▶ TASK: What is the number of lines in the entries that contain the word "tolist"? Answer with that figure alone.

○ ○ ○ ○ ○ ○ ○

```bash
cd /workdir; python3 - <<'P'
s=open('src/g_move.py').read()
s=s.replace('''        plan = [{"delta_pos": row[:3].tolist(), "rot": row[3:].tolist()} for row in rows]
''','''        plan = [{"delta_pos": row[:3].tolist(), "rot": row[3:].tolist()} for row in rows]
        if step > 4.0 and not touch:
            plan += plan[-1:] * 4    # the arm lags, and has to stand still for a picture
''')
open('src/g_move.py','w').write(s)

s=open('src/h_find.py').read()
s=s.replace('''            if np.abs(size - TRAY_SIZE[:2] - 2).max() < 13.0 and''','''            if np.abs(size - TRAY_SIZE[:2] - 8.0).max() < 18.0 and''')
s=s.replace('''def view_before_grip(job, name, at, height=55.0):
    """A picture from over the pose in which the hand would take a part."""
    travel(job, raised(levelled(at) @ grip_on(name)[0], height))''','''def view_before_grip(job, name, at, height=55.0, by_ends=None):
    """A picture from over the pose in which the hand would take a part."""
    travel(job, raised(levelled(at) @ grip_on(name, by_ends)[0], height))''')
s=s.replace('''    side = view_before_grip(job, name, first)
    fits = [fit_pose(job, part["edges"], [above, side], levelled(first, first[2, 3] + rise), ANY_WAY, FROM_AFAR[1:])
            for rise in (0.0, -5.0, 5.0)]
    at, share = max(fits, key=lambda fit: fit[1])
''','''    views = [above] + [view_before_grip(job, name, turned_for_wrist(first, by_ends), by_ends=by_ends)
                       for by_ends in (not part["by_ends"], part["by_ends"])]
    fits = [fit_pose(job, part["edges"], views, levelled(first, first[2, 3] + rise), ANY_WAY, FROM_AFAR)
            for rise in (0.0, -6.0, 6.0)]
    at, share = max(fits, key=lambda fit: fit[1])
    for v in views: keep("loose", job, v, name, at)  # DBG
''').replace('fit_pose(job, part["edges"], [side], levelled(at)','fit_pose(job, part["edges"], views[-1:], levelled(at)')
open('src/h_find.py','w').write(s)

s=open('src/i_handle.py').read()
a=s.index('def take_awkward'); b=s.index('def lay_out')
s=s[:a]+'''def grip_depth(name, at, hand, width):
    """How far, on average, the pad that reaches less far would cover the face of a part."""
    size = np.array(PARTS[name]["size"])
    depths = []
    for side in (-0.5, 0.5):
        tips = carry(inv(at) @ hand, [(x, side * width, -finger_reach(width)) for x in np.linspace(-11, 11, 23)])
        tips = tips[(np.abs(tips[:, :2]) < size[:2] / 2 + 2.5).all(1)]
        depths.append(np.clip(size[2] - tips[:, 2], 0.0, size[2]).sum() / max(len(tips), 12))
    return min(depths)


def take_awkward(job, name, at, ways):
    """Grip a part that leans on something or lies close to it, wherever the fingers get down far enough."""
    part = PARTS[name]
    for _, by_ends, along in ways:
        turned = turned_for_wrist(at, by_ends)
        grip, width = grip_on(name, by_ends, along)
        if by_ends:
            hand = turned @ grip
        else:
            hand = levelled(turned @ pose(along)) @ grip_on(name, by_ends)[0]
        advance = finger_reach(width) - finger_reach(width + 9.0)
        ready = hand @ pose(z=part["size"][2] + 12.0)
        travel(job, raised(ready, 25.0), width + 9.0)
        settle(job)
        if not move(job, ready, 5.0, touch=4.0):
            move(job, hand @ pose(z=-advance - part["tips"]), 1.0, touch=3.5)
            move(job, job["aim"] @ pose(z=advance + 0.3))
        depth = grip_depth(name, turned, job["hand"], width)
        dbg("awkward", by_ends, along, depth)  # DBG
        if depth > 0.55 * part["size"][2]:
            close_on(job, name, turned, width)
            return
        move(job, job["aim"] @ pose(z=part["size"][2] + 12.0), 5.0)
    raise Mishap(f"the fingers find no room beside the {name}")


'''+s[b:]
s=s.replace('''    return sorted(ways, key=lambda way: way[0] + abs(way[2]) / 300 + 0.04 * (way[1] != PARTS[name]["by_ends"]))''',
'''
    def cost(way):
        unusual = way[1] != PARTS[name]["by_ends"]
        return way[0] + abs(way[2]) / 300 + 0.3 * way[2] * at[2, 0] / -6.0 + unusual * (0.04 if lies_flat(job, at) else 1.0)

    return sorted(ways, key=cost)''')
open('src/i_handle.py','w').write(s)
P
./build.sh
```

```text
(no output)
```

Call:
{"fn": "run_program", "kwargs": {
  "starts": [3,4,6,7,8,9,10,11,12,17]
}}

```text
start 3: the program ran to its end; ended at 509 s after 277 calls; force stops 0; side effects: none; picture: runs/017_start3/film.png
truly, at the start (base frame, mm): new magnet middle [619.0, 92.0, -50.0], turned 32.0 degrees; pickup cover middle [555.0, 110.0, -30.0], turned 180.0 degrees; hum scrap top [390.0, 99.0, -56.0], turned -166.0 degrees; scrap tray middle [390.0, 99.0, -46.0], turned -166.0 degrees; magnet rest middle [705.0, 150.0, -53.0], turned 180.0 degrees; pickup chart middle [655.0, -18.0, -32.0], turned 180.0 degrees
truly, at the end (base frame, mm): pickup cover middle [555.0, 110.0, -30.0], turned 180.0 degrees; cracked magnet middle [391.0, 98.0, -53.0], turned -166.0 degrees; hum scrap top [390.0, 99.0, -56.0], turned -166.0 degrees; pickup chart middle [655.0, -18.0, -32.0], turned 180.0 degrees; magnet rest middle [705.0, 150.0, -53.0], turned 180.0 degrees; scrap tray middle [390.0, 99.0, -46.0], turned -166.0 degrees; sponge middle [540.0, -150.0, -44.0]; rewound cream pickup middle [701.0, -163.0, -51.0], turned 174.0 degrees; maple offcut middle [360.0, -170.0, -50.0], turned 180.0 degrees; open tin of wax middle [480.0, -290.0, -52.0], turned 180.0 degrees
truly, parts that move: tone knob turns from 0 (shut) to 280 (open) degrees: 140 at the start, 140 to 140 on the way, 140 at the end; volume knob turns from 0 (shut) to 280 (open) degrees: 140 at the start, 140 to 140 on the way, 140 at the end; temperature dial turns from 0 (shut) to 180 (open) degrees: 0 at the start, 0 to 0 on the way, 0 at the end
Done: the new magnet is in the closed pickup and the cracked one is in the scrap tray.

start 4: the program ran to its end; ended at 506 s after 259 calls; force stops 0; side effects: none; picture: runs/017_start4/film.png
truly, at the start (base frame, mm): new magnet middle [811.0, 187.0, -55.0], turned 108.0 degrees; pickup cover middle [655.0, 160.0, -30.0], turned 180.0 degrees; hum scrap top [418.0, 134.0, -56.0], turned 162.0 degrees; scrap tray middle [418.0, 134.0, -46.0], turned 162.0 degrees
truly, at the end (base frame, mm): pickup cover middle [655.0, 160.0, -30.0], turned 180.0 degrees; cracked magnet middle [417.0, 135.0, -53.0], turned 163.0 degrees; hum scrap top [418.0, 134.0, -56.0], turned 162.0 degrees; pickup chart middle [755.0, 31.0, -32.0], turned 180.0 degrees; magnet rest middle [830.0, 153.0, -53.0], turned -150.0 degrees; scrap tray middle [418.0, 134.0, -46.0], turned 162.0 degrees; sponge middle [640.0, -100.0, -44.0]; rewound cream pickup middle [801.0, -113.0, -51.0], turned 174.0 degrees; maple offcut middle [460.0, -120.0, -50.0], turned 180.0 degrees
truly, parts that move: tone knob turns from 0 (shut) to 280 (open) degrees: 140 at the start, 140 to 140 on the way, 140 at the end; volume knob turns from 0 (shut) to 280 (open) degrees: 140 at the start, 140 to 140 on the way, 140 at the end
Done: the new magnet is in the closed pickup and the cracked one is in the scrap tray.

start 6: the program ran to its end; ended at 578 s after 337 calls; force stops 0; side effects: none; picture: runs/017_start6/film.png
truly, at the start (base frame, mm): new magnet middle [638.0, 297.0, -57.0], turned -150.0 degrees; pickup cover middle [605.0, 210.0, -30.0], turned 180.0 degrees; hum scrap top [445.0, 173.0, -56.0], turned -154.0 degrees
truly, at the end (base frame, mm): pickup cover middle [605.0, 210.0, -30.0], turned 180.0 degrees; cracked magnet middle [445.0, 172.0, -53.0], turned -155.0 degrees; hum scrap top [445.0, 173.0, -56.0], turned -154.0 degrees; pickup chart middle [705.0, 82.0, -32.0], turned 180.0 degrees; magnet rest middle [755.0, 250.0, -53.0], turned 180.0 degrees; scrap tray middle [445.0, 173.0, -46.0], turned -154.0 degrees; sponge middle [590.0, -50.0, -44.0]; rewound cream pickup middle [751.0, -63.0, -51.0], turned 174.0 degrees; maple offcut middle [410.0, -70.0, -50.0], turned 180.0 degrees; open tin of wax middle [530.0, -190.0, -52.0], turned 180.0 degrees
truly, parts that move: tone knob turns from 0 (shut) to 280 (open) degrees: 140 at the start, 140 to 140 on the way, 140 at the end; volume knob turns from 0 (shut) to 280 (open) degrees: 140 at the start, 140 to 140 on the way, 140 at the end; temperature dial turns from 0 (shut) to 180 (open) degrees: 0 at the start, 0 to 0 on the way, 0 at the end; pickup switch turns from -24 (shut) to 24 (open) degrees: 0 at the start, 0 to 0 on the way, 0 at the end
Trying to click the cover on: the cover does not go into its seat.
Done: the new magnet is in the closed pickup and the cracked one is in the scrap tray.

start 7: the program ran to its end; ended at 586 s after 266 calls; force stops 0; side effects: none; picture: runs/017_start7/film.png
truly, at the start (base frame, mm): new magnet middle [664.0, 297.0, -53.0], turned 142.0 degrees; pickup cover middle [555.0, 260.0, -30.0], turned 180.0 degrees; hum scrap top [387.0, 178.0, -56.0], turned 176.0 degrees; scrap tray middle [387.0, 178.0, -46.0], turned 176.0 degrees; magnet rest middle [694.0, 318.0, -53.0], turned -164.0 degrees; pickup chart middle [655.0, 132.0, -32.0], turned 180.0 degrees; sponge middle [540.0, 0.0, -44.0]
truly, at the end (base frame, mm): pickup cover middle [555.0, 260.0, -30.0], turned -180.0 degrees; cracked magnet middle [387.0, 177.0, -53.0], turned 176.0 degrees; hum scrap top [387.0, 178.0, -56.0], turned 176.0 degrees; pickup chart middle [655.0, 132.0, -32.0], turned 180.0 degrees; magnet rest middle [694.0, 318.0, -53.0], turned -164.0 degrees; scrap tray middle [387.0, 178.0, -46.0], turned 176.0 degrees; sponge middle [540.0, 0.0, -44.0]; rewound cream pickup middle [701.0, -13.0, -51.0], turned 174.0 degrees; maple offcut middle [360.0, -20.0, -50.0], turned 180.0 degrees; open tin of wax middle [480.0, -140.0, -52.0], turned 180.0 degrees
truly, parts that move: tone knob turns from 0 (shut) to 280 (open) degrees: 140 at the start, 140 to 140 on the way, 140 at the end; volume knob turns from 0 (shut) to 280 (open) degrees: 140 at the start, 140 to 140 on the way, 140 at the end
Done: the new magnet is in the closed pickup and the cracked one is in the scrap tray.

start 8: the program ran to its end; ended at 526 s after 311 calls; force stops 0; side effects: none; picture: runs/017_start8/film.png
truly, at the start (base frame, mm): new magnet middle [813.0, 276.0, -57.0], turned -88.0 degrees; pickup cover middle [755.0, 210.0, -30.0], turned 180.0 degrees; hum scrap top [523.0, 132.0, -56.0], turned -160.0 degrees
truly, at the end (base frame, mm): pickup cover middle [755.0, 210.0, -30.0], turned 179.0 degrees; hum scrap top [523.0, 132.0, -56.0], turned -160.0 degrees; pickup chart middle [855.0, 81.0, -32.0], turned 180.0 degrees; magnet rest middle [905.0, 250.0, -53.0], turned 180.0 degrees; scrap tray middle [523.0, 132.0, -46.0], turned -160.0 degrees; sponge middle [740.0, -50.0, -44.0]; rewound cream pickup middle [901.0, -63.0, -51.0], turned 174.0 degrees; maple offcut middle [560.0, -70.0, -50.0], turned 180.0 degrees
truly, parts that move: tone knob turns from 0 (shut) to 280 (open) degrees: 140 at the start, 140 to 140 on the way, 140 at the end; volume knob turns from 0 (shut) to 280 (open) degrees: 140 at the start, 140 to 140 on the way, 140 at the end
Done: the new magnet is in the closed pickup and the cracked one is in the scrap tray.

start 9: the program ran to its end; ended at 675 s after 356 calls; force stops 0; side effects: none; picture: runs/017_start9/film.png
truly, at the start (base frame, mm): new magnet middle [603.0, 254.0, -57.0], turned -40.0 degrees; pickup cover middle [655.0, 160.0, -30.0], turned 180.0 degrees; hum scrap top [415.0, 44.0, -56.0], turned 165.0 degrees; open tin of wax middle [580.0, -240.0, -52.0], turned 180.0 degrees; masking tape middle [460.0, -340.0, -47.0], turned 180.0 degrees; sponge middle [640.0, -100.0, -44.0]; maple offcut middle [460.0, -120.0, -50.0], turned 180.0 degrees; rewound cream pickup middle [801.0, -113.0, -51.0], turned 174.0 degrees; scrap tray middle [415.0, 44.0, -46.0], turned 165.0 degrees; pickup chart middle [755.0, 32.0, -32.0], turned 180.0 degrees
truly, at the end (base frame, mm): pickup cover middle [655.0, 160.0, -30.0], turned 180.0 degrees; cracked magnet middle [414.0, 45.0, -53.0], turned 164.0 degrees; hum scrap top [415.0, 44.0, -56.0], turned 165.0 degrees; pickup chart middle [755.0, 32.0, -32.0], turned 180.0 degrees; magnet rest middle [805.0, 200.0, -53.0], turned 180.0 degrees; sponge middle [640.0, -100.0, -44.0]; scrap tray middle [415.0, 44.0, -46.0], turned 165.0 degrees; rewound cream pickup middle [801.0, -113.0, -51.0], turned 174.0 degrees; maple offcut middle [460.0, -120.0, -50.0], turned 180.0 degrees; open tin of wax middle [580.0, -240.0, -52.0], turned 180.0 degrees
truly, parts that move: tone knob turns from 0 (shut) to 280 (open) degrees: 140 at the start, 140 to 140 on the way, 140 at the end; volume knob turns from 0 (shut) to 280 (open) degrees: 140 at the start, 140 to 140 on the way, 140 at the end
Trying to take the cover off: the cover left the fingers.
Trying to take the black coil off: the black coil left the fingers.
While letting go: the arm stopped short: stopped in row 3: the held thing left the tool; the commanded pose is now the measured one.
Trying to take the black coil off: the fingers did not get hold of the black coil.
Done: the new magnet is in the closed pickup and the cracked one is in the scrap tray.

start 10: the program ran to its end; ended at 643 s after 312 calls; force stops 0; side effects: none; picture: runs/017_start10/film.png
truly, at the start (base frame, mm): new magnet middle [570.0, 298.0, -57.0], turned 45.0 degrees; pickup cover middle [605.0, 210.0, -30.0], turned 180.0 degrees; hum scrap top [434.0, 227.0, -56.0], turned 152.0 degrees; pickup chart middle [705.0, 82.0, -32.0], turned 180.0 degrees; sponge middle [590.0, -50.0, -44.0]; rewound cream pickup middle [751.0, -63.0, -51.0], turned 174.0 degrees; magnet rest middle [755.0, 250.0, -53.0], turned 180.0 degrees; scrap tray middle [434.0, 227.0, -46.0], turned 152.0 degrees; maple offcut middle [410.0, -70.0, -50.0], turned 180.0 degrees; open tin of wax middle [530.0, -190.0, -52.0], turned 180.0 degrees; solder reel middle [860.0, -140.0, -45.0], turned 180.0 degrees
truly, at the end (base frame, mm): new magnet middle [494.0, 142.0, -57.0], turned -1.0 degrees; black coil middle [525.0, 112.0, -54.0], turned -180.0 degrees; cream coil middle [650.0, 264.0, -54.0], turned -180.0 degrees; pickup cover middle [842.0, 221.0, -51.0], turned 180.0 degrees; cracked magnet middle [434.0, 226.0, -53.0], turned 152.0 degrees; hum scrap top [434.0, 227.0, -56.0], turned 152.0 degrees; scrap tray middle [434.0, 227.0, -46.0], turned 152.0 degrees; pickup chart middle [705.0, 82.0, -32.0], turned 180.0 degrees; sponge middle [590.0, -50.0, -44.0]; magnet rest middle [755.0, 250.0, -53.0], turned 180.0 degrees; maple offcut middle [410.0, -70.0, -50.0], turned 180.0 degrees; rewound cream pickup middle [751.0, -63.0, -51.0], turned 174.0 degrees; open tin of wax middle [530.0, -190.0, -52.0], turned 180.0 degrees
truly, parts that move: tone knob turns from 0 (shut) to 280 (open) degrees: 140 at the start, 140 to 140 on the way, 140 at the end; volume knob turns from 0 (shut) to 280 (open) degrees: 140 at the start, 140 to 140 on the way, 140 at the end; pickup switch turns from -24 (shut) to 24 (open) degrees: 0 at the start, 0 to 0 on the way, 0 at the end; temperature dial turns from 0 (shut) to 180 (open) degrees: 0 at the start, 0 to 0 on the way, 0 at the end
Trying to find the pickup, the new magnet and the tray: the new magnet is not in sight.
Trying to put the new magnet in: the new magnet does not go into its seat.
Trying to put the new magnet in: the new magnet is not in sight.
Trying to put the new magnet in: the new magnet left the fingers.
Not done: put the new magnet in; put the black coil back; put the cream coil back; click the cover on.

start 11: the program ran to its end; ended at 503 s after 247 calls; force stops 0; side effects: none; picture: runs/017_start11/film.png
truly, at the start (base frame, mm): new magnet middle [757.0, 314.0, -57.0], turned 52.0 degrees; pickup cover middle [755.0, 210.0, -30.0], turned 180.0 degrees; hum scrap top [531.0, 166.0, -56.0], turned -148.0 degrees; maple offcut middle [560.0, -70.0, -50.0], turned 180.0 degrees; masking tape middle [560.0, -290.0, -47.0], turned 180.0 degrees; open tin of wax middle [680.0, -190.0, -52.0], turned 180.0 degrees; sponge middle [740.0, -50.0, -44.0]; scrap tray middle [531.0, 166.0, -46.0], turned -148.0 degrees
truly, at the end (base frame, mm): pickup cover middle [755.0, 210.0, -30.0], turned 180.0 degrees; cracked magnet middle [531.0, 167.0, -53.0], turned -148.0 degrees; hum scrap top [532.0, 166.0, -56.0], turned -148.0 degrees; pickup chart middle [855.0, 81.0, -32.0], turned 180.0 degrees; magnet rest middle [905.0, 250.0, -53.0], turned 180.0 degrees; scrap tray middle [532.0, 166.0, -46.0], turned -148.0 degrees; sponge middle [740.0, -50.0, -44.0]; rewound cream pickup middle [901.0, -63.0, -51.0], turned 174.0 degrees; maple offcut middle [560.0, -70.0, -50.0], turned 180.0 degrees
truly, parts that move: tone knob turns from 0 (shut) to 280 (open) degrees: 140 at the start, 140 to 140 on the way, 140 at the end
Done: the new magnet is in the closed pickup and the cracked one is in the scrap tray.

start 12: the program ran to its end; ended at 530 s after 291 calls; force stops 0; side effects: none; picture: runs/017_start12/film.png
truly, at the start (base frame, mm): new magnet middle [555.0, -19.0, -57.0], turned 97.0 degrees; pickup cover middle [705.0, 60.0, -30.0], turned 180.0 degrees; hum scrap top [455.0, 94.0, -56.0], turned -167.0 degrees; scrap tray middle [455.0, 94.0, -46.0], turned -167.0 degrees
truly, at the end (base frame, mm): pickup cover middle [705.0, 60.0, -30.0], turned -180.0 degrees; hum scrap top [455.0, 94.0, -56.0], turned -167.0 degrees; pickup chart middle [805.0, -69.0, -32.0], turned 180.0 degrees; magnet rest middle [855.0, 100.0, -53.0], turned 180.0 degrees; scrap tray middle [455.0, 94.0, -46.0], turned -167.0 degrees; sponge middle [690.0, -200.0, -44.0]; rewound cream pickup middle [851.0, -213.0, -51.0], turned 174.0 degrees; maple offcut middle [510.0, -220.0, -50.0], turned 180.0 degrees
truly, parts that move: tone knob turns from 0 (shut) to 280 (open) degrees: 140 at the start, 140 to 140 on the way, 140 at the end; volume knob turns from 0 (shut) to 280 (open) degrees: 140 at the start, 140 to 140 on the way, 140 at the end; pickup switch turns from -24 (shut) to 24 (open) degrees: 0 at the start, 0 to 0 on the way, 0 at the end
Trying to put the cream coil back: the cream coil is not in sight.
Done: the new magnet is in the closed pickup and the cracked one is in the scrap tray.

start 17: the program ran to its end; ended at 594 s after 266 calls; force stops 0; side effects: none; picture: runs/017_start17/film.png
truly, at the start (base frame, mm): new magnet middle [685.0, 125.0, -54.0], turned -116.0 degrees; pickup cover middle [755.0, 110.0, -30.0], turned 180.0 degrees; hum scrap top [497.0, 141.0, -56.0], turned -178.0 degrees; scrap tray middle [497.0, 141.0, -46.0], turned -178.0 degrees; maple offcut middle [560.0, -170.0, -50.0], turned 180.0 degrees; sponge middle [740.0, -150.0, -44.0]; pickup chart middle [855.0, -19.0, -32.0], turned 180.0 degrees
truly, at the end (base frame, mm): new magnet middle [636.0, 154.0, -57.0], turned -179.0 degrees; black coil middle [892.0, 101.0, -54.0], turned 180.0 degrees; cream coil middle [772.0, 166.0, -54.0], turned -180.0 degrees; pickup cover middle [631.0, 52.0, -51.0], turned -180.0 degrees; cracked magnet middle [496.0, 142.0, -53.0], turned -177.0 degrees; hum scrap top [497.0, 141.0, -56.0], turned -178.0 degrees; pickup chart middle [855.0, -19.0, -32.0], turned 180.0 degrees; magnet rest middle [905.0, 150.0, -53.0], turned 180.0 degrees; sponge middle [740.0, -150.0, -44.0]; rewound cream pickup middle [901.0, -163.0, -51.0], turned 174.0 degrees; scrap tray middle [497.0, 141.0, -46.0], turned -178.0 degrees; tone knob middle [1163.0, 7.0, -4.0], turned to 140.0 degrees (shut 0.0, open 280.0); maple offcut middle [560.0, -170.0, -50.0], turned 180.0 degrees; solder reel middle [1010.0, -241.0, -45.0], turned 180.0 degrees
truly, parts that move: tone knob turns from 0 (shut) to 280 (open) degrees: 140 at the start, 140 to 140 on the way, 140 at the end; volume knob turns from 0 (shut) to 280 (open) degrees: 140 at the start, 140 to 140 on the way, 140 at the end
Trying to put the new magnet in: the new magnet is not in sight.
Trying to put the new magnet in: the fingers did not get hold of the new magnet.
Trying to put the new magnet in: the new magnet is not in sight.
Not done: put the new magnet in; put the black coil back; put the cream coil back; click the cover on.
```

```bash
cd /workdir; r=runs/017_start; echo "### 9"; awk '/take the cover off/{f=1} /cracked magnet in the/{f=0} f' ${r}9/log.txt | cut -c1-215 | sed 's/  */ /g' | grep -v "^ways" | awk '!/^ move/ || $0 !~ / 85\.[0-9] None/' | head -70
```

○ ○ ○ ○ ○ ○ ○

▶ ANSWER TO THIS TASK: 2